A la suite de leur aménagement dans les biens immobiliers, Mme [X] [J] et M. [G] [V] ont informé le notaire instrumentaire de la présence de rats dans leur appartement.
C’est dans ce contexte que, par acte de commissaire de justice du 5 novembre 2024, Mme [X] [J] et M. [G] [V], ont fait assigner M. [W] [K], devant le tribunal judiciaire de BOBIGNY (93), aux fins d’être indemnisés au titre de la garantie des vices cachés.
Aux termes de leurs dernières conclusions notifiées par RPVA le 26 février 2025, Mme [X] [J] et M. [G] [V] demandent au tribunal de :
A titre principal : Sur le fondement des vices cachés
• Juger que Monsieur [K] a vendu aux termes d’un acte authentique en date du 8 novembre 2022 à Madame [J] et Monsieur [V] un immeuble affecté d’un vice caché,
• Juger que Monsieur [K] avait connaissance du vice caché,
• Condamner Monsieur [K] à exécuter sa garantie contre les vices cachés,
Par conséquent,
A titre principal,
• Condamner Monsieur [K] à payer à Madame [J] et Monsieur [V] la somme de 10.000 € au titre de restitution d’une partie du prix de la chose, sur le fondement de l’article 1644 du Code civil,
A titre subsidiaire,
• Condamner Monsieur [K] à payer à Madame [J] et Monsieur [V] la somme de 6.641 € au titre de la prise en charge des travaux de remise en état et de décontamination,
En tout état de cause,
• Condamner Monsieur [K] à payer à Madame [J] et Monsieur [V] la somme de 16.000 € à titre de dommages et intérêts en réparation du préjudice subi, sur le fondement de l’article 1645 du Code civil,
A titre subsidiaire : Sur le fondement du dol
• Dire et Juger que le consentement de Madame [J] et de Monsieur [V] a été vicié par les agissements de Monsieur [K], lequel a commis un dol,
• Condamner Monsieur [K] à payer à Madame [J] et Monsieur [V] la somme de 22.641 € à titre de dommages et intérêts, sur le fondement de l’article 1240 du Code civil,
• Débouter Monsieur [K] de l’intégralité de ses demandes fins et prétentions,
• Condamner Monsieur [K] à payer à Madame [J] et Monsieur [V] la somme de 3.000 € au titre de l’article 700 du Code de procédure civile, en sus de la prise en charge du cout du constat d’huissier du 29 décembre 2022 à hauteur de 240 € TTC,
• Condamner Monsieur [K] aux entiers dépens,
Se fondant sur les articles 1641, 1644 et 1645 du code civil, Mme [X] [J] et M. [G] [V] soutiennent que l’appartement acquis était affecté au moment de la vente d’un vice caché dont ils n’ont pas eu connaissance. Ils expliquent que deux trous, situés derrière les meubles de cuisine, non visibles lors de la visite de l’appartement, ont causé le passage de rats dans leur cuisine, portant atteinte à l’état sanitaire du bien et à son habitabilité. Ils affirment que ce vice était antérieur à la vente et que M. [W] [K], de mauvaise foi, en avait connaissance, mais qu’il n’en a pas informé les acquéreurs. Ils estiment que, s’ils avaient connu ce vice, ils auraient sollicité une décote du prix de vente de 10.000 euros. Par ailleurs, ils estiment avoir subi un préjudice de jouissance et un préjudice moral, du fait de la présence de rats dans leur appartement.

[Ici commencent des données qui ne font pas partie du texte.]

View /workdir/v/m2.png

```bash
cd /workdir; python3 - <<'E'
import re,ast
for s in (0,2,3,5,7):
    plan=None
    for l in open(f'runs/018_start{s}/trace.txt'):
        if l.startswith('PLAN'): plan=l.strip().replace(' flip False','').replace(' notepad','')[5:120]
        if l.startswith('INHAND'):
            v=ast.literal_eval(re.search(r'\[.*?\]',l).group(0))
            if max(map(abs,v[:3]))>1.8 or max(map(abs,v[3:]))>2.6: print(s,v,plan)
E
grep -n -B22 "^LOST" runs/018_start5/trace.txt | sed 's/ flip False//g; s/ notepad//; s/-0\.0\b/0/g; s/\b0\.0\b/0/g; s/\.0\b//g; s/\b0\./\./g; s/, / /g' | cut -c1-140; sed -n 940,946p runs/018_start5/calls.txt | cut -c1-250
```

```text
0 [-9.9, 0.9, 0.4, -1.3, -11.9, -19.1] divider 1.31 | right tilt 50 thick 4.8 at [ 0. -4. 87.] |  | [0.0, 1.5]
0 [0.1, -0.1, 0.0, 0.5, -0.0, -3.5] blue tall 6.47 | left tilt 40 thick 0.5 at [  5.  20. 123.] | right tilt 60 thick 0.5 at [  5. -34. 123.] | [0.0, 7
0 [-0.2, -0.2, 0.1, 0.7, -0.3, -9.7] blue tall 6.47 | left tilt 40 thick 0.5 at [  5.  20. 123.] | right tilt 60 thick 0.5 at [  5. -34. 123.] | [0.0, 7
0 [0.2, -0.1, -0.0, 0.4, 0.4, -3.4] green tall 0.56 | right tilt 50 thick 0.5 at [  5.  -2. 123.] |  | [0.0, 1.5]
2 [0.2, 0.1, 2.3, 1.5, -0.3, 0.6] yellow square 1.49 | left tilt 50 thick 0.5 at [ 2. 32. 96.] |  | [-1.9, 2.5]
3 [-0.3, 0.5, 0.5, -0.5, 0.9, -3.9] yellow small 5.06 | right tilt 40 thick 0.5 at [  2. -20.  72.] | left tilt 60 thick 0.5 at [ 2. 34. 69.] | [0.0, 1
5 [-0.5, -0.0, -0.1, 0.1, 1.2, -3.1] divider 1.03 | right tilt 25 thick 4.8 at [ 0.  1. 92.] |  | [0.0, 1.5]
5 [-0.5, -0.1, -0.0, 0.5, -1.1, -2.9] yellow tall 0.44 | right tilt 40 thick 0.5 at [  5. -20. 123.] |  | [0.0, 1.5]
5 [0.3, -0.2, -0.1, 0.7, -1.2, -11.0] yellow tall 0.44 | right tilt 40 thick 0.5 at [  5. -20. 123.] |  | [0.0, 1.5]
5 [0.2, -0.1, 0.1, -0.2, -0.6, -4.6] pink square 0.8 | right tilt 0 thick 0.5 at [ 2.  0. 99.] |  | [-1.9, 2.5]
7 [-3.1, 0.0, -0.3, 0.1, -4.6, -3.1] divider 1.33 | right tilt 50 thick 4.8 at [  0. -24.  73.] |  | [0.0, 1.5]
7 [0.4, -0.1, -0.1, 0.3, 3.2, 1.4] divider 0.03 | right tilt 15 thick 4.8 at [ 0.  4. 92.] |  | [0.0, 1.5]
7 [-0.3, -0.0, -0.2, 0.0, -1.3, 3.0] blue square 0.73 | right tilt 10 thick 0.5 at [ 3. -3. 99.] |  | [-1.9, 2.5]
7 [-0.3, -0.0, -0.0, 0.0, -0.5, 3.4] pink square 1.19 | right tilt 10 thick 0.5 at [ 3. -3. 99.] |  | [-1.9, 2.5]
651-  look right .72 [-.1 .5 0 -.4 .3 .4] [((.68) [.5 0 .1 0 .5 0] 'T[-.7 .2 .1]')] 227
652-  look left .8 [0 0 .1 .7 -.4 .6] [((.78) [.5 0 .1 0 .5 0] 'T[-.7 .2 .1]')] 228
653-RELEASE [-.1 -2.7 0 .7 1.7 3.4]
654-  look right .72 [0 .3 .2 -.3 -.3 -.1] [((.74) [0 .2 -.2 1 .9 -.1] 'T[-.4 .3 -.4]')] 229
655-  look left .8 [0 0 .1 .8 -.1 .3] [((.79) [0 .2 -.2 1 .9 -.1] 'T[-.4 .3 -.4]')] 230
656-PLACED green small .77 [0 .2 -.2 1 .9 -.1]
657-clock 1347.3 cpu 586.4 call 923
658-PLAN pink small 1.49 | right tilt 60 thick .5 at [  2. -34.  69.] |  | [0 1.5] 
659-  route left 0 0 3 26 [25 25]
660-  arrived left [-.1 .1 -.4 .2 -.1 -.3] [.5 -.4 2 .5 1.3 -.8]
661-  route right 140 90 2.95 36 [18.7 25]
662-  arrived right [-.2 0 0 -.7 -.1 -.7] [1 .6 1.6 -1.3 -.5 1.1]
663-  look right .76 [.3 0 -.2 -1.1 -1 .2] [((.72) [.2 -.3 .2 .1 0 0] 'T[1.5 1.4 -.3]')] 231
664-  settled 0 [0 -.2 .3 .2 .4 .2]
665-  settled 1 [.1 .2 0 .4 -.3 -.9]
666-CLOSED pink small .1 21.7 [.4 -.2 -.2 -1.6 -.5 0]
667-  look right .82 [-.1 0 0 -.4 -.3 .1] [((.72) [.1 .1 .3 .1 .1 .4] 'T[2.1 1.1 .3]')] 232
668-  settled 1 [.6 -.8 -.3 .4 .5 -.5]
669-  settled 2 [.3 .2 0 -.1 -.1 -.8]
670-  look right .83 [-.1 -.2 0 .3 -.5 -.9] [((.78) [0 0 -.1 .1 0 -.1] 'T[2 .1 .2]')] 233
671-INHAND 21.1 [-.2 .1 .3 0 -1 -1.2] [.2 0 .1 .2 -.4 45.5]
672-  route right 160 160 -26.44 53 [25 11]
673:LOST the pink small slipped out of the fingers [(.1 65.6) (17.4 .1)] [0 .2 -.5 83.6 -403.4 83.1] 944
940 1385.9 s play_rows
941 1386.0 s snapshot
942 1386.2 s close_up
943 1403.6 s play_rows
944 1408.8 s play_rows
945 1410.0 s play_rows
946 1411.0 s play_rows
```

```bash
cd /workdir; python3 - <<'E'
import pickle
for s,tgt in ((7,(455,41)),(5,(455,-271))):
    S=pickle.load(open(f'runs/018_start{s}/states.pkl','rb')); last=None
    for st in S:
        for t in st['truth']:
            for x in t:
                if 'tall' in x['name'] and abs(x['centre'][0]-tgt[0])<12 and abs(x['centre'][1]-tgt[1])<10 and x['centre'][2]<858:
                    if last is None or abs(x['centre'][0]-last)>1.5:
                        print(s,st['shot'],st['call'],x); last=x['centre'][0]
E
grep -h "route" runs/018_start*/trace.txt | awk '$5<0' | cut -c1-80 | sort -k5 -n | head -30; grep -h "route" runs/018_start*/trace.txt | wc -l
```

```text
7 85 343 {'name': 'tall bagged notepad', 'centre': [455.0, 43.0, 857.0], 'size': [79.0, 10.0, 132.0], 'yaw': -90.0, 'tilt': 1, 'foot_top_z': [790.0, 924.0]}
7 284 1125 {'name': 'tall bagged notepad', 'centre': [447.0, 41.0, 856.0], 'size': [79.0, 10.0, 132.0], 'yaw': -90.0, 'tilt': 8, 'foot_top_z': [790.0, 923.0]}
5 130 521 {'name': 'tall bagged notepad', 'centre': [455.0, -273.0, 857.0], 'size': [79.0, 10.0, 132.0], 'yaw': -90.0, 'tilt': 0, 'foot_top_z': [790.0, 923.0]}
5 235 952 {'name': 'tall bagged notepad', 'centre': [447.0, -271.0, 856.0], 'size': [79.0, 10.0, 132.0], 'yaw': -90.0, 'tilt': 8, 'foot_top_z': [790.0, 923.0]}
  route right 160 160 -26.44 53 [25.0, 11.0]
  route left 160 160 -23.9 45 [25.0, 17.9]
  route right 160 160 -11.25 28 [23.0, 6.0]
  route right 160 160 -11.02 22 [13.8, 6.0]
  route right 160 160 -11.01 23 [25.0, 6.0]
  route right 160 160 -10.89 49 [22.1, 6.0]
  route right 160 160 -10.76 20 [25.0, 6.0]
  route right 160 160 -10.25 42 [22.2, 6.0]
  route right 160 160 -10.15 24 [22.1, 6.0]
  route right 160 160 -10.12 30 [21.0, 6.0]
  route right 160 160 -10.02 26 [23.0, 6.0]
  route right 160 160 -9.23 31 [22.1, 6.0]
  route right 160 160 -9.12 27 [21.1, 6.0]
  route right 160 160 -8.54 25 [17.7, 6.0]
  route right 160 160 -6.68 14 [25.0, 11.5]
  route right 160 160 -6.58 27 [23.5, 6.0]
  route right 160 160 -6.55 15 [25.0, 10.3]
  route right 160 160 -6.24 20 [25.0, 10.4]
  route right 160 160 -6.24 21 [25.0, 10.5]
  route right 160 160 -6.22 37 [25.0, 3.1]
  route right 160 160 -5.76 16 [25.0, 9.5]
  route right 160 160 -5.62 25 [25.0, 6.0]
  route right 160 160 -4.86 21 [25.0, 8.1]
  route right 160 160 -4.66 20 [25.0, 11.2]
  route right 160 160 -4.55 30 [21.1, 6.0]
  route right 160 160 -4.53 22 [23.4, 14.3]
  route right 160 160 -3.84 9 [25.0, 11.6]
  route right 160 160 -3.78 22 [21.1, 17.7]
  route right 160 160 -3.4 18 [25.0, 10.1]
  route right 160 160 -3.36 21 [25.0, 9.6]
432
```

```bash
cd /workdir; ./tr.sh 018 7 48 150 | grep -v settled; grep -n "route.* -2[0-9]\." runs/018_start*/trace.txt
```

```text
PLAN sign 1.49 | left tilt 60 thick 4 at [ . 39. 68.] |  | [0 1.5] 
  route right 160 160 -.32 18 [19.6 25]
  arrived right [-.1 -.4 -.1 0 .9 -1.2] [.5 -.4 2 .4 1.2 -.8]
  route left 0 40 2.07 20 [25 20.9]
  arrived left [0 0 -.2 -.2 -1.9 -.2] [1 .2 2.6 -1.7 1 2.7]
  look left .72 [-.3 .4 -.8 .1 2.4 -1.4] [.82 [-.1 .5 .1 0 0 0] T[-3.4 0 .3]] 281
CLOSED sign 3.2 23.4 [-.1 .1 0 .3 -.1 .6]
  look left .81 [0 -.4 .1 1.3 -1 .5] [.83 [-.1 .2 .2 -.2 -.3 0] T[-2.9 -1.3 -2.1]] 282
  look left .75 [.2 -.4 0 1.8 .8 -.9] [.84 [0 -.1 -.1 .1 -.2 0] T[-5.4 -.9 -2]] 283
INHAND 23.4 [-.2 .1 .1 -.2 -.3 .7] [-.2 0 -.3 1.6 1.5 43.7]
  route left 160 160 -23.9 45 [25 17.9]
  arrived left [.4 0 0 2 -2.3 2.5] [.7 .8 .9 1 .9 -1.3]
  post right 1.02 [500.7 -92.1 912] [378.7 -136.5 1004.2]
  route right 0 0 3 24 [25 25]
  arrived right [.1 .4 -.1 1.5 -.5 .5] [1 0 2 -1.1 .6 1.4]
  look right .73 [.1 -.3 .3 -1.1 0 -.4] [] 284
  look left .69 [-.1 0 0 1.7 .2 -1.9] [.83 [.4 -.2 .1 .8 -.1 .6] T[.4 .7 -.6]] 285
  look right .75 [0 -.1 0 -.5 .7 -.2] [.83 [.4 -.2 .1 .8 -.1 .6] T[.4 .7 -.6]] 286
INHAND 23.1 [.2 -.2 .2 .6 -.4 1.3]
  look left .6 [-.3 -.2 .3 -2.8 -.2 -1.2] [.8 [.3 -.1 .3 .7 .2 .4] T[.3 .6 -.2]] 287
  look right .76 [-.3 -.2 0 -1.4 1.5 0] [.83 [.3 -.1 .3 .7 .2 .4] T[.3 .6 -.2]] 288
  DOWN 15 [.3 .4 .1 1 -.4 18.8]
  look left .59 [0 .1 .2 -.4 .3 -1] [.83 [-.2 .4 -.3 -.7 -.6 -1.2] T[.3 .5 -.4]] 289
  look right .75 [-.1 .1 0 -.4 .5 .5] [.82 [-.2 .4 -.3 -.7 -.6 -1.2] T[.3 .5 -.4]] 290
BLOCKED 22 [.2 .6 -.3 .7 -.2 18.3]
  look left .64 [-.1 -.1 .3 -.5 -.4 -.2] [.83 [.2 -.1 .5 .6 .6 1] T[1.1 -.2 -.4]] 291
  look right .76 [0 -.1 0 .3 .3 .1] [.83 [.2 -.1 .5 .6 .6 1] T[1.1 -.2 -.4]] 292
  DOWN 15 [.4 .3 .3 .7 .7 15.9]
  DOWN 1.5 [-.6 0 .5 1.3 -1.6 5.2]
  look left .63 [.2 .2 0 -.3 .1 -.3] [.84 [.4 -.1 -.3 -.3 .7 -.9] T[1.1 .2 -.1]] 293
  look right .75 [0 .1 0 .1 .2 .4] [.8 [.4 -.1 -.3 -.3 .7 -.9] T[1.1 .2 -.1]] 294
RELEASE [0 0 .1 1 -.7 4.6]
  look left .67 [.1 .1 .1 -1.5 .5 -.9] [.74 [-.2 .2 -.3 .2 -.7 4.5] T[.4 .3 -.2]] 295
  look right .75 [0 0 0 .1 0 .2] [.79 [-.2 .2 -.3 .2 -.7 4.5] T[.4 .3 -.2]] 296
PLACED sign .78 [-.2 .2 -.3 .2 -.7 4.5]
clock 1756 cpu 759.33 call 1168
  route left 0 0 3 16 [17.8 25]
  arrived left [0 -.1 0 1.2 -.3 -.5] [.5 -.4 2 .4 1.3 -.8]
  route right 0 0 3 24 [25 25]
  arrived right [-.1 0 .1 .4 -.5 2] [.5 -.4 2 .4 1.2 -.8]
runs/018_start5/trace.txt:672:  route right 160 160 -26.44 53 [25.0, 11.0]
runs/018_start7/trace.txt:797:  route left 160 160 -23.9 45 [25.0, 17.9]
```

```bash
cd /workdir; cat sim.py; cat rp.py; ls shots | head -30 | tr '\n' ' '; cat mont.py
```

Aux termes de ses dernières conclusions notifiées par RPVA le 27 mars 2025, M. [W] [K] demande au tribunal de :
• DEBOUTER les consorts [J]-[V] de toutes leurs demandes
• CONDAMNER in solidum les consorts [J]-[V] sur le fondement de l’article 1240 du code civil à payer à Monsieur [W] [K] une somme de 5.000 euros
• CONDAMNER in solidum les consorts [J]-[V] sur le fondement de l’article 700 du code de procédure civile une somme de 5.000 euros
• CONDAMNER in solidum les consorts [J]-[V] à supporter les entiers dépens dont distraction au profit de Me Norbert NAMIECH sur le fondement de l’article 699 du CPC
• NE PAS DEROGER à l’exécution provisoire, sauf en cas de condamnation de Monsieur [W] [K].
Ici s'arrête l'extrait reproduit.